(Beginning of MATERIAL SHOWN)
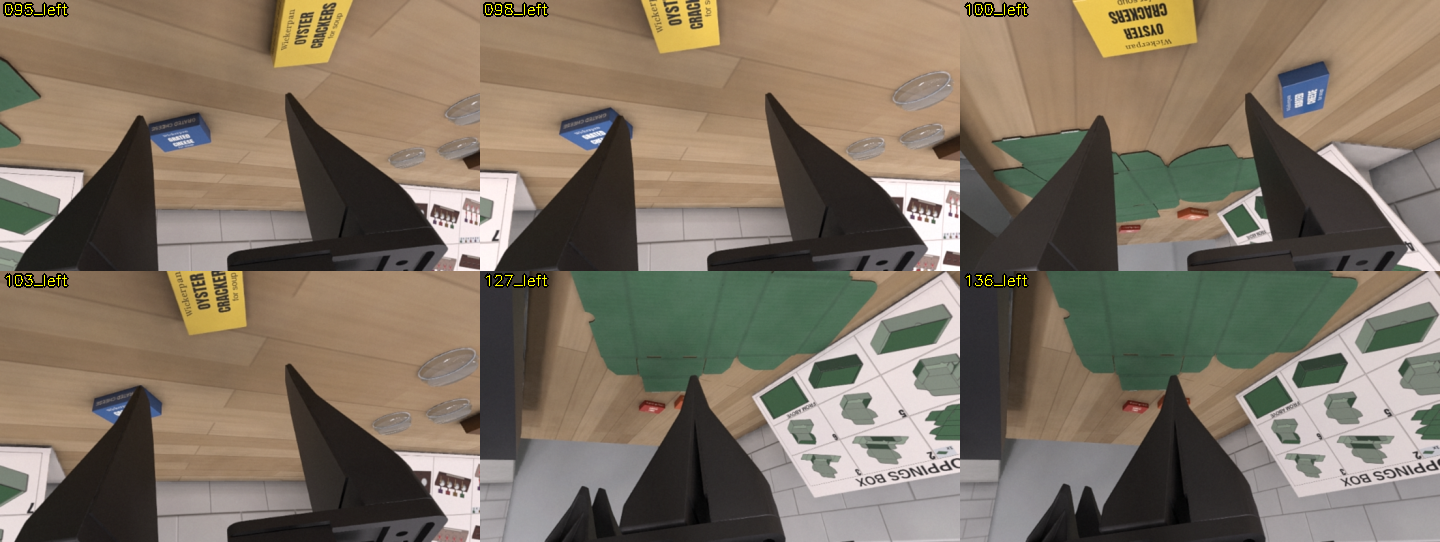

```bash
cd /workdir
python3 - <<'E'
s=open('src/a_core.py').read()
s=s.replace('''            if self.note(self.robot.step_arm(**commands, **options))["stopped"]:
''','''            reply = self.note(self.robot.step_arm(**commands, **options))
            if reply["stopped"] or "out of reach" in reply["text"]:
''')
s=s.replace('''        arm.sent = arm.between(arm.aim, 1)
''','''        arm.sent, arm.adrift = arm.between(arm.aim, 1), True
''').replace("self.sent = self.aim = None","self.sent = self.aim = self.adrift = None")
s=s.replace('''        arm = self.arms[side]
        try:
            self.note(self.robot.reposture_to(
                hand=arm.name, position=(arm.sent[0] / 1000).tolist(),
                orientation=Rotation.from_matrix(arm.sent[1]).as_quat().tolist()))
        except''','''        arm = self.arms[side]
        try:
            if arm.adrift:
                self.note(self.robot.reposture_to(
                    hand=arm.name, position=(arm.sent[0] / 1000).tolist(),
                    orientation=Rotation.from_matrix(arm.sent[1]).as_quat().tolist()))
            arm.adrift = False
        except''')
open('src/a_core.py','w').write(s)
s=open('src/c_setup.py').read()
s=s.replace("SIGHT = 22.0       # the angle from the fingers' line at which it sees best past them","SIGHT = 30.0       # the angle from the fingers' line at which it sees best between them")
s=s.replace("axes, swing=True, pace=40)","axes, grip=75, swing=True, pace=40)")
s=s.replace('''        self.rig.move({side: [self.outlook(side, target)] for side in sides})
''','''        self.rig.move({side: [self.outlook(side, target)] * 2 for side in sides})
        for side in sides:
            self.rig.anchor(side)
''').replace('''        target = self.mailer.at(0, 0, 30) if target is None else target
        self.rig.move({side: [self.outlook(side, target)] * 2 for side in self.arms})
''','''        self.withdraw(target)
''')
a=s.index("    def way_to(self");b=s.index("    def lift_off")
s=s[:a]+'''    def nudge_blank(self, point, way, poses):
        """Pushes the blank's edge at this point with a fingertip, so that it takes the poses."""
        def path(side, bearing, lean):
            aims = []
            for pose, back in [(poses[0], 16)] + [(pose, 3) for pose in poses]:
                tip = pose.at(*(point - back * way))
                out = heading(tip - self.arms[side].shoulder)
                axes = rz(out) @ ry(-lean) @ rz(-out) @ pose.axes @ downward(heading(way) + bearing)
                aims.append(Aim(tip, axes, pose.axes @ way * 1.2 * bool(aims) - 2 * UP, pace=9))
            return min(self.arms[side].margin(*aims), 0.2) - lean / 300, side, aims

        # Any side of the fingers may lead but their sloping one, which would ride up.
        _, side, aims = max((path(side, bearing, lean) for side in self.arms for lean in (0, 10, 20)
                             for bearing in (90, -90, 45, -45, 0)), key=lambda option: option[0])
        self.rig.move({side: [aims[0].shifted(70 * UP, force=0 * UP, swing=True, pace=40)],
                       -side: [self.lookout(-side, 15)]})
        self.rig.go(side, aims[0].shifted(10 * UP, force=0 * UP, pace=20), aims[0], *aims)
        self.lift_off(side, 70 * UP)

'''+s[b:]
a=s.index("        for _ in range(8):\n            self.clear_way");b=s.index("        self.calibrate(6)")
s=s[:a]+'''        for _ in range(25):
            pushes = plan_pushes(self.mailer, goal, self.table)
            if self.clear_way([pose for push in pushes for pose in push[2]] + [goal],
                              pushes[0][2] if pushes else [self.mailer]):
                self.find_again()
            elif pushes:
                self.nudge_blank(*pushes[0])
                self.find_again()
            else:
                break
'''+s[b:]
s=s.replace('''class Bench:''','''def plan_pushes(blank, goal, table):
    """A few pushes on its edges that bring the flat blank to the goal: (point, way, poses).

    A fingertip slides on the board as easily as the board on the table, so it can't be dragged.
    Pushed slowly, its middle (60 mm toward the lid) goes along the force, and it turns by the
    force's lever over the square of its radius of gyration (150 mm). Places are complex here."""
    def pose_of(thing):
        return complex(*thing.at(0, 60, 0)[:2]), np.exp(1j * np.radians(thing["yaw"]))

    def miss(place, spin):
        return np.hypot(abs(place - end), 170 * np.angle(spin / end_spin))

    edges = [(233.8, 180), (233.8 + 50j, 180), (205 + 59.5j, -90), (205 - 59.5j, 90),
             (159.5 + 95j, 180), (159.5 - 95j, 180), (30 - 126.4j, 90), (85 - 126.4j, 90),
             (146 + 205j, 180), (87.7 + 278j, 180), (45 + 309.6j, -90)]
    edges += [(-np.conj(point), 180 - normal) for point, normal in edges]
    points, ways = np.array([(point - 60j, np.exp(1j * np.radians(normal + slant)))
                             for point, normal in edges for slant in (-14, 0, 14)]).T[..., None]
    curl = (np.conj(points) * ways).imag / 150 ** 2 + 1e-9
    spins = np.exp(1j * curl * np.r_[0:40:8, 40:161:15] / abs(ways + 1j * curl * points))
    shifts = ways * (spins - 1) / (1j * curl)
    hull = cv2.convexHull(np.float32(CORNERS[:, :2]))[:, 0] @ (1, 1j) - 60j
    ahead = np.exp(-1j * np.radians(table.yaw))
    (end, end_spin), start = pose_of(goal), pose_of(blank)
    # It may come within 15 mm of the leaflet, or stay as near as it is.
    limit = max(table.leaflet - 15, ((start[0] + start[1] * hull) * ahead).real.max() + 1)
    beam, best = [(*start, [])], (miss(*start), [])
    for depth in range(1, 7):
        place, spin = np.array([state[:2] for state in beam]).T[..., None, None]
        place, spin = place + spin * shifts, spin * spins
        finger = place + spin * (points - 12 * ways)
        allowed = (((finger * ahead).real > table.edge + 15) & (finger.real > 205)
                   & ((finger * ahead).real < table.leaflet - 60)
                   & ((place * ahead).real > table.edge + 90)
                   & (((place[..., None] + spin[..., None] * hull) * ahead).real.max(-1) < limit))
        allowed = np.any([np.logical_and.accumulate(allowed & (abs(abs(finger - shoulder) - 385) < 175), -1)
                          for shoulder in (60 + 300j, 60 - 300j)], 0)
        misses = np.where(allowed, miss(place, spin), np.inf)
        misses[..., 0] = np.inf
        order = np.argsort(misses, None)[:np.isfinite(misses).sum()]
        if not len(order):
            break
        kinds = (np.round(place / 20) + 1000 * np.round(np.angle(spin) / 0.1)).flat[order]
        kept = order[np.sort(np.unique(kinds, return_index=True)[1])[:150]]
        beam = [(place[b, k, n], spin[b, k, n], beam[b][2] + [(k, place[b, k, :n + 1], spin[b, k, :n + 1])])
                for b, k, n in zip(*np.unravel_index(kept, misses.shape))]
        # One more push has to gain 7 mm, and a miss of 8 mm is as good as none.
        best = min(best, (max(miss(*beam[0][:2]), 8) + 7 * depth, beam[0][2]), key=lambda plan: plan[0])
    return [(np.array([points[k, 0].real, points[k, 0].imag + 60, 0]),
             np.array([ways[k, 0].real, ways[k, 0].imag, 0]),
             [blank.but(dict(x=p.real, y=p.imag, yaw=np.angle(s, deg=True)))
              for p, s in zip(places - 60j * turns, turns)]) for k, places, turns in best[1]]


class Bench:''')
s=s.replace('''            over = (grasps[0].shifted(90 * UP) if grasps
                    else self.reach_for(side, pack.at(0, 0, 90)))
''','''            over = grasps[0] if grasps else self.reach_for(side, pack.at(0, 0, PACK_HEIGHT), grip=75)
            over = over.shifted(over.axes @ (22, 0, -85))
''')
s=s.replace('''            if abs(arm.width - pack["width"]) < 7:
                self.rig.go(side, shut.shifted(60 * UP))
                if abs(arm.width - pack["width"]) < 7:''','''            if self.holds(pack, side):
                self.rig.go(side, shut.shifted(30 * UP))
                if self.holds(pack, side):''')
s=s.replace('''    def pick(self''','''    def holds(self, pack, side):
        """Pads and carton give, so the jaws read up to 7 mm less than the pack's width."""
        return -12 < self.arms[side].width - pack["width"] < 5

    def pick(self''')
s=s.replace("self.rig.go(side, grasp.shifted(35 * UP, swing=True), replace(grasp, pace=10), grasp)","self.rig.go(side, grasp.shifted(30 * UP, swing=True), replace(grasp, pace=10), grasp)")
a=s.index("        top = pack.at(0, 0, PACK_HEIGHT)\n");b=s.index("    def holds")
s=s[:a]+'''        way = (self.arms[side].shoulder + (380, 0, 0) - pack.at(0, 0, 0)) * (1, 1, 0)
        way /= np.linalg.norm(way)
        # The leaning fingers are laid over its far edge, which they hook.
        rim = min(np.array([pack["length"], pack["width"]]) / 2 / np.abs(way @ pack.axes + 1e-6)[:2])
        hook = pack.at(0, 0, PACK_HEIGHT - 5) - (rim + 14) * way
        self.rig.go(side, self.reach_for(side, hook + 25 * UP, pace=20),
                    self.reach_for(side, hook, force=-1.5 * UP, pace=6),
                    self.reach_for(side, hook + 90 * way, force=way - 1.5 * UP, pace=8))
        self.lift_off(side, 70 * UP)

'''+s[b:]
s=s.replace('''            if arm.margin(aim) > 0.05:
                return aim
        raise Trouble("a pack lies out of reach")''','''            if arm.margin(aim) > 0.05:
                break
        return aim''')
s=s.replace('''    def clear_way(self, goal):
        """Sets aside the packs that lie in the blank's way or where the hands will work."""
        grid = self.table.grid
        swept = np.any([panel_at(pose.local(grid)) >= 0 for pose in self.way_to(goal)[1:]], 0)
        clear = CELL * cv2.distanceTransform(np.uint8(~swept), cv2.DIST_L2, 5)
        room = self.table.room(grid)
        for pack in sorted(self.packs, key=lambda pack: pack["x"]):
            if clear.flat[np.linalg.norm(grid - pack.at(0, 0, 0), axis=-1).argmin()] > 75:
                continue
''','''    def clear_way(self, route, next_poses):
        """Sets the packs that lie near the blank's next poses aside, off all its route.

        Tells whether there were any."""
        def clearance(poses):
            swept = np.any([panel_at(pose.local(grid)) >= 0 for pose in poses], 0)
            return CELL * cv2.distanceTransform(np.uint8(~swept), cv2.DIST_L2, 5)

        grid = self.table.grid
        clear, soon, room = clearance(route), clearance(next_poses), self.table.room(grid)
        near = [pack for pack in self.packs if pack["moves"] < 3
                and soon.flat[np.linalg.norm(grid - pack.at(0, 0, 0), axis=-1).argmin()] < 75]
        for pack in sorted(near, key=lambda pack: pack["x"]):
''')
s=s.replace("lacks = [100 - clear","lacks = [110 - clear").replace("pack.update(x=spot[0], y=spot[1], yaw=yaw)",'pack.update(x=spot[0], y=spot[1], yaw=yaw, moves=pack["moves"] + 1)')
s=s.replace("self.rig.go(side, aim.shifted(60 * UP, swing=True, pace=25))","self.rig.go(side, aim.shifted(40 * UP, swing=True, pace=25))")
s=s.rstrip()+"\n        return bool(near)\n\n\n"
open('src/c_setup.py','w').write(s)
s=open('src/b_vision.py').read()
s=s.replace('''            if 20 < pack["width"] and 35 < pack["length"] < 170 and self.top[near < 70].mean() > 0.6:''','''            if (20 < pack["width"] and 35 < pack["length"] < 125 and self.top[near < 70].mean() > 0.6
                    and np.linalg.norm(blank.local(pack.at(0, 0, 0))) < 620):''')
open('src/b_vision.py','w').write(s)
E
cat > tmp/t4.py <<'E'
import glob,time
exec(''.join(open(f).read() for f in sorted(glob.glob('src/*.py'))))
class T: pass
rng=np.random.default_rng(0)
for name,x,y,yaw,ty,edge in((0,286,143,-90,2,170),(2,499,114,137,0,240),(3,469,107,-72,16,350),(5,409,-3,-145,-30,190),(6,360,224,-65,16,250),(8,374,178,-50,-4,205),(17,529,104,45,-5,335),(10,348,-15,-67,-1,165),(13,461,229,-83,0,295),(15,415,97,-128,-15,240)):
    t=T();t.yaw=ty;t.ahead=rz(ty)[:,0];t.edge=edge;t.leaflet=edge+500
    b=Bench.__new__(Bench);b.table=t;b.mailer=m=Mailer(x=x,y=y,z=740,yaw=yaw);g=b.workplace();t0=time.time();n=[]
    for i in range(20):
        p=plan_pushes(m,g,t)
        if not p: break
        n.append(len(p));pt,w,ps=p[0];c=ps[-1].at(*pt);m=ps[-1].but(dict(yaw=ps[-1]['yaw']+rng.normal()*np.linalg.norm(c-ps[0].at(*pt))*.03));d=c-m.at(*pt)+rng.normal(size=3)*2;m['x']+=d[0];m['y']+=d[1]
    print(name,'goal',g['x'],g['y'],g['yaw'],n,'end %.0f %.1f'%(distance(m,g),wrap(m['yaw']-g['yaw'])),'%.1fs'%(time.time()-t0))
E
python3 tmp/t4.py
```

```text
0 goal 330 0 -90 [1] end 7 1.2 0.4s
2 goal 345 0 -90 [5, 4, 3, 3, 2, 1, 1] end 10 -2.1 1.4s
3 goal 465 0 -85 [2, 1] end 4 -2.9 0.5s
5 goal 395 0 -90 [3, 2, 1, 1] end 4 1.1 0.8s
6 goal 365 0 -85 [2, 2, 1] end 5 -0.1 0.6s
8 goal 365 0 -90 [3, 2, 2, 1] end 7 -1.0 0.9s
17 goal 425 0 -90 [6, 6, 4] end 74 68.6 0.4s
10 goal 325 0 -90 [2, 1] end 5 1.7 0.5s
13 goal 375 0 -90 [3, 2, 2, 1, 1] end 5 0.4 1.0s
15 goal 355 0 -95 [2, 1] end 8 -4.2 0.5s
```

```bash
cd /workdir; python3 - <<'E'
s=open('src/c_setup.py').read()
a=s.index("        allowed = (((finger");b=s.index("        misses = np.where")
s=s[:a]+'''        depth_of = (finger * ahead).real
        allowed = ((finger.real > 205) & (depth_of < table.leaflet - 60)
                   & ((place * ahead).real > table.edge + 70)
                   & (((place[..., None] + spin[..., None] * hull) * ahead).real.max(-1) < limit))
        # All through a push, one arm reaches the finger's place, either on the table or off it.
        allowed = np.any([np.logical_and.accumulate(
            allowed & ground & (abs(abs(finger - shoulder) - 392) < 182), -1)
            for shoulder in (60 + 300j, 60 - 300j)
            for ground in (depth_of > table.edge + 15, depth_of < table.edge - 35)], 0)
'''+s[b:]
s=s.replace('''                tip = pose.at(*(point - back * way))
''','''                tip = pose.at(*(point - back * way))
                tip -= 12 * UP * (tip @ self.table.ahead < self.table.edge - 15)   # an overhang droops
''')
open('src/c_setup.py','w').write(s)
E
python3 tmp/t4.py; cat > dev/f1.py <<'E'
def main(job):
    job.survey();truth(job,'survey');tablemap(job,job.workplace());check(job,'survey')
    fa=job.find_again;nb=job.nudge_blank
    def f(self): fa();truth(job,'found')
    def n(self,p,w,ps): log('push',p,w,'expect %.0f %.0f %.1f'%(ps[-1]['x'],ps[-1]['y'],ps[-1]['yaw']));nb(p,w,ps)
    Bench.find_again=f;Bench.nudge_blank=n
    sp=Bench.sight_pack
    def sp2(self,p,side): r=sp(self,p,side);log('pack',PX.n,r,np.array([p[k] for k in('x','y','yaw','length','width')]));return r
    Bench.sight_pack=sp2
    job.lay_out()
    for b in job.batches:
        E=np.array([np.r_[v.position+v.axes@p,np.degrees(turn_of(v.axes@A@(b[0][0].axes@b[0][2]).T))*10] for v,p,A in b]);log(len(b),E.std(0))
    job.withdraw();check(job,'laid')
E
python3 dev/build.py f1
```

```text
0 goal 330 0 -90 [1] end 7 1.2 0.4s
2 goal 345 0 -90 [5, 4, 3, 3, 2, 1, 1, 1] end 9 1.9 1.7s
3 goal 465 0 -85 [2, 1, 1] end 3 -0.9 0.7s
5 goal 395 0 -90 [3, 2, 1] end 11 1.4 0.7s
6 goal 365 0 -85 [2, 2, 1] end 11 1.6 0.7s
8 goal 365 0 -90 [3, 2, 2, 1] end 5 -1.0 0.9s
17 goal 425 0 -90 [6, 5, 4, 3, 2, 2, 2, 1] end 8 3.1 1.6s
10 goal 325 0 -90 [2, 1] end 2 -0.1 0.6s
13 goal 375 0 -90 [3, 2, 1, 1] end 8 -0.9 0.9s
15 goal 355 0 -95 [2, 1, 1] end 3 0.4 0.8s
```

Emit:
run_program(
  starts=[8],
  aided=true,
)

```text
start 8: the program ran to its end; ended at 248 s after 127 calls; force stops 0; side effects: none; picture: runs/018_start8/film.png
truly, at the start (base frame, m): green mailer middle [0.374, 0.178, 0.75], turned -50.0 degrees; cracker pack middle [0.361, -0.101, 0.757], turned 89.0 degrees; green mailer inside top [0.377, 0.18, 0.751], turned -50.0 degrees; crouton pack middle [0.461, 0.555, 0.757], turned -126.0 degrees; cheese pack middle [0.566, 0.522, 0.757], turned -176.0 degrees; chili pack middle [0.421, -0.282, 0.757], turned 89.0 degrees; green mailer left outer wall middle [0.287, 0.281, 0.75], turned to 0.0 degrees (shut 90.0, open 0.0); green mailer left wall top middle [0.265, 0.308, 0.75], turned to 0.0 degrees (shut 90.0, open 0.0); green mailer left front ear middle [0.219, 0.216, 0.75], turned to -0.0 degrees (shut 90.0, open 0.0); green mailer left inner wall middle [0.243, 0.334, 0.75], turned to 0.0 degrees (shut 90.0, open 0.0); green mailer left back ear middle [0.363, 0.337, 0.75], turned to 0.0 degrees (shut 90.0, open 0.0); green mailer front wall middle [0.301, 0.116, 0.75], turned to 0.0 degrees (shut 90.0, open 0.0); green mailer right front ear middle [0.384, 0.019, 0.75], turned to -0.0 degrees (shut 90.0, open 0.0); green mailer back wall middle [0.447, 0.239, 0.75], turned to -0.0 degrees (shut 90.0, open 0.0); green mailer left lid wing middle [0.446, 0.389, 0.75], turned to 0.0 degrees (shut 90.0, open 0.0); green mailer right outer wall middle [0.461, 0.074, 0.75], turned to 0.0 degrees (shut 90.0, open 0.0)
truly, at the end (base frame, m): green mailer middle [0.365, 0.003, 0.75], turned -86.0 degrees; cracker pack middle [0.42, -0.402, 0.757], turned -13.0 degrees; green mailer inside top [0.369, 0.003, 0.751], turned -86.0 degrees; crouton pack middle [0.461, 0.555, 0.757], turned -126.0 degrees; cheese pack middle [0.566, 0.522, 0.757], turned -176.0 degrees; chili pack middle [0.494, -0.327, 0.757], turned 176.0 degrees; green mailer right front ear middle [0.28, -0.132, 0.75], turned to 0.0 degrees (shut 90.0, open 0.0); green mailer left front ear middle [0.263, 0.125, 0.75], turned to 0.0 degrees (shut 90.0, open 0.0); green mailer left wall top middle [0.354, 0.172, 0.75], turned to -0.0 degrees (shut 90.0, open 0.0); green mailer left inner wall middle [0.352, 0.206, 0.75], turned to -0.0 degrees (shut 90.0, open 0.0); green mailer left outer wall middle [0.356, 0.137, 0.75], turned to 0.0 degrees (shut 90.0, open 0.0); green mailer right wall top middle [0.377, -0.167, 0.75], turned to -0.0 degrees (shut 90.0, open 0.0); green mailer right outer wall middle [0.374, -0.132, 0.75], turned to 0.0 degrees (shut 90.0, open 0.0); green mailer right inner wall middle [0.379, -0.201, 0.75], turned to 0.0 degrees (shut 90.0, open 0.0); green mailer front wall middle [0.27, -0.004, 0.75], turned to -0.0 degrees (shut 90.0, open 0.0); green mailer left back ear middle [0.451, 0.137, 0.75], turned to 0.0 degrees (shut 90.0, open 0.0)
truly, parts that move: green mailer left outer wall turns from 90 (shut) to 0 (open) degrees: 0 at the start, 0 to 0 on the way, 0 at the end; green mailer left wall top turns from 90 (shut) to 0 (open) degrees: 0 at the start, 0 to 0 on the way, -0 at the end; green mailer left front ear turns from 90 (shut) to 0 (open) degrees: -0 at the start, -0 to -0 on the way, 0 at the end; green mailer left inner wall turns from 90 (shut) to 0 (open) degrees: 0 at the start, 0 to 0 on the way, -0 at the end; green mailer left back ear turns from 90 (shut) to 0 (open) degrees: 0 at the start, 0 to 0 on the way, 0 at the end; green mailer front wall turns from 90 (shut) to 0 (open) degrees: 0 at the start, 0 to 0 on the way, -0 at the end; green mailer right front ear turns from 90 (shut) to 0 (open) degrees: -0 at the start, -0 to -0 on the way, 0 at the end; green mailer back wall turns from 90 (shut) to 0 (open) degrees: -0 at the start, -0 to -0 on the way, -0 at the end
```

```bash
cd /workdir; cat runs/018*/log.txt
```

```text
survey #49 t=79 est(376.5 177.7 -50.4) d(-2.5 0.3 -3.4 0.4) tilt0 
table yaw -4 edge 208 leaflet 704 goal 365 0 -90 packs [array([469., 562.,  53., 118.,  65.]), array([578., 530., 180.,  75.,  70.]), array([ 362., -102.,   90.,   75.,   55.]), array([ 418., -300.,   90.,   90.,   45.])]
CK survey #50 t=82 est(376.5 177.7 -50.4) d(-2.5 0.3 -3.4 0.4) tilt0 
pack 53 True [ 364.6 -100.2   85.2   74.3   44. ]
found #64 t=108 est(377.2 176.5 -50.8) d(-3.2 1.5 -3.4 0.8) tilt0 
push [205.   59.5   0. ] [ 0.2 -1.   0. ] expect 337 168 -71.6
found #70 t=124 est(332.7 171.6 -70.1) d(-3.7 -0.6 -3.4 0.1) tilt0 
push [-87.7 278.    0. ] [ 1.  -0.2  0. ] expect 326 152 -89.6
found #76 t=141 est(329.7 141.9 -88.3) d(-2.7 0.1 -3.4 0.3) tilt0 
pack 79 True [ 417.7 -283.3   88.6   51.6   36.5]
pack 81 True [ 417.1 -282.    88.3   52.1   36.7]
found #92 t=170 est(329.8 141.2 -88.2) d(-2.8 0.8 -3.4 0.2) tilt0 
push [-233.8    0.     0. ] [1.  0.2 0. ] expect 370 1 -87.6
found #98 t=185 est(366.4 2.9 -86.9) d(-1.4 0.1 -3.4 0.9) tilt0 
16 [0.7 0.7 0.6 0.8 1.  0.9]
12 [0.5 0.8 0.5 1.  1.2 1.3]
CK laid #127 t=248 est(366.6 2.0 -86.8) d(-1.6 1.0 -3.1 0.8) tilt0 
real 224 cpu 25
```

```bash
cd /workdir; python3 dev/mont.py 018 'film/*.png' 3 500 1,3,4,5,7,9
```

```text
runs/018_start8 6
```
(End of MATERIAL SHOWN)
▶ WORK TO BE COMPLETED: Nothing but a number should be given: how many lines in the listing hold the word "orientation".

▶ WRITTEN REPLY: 2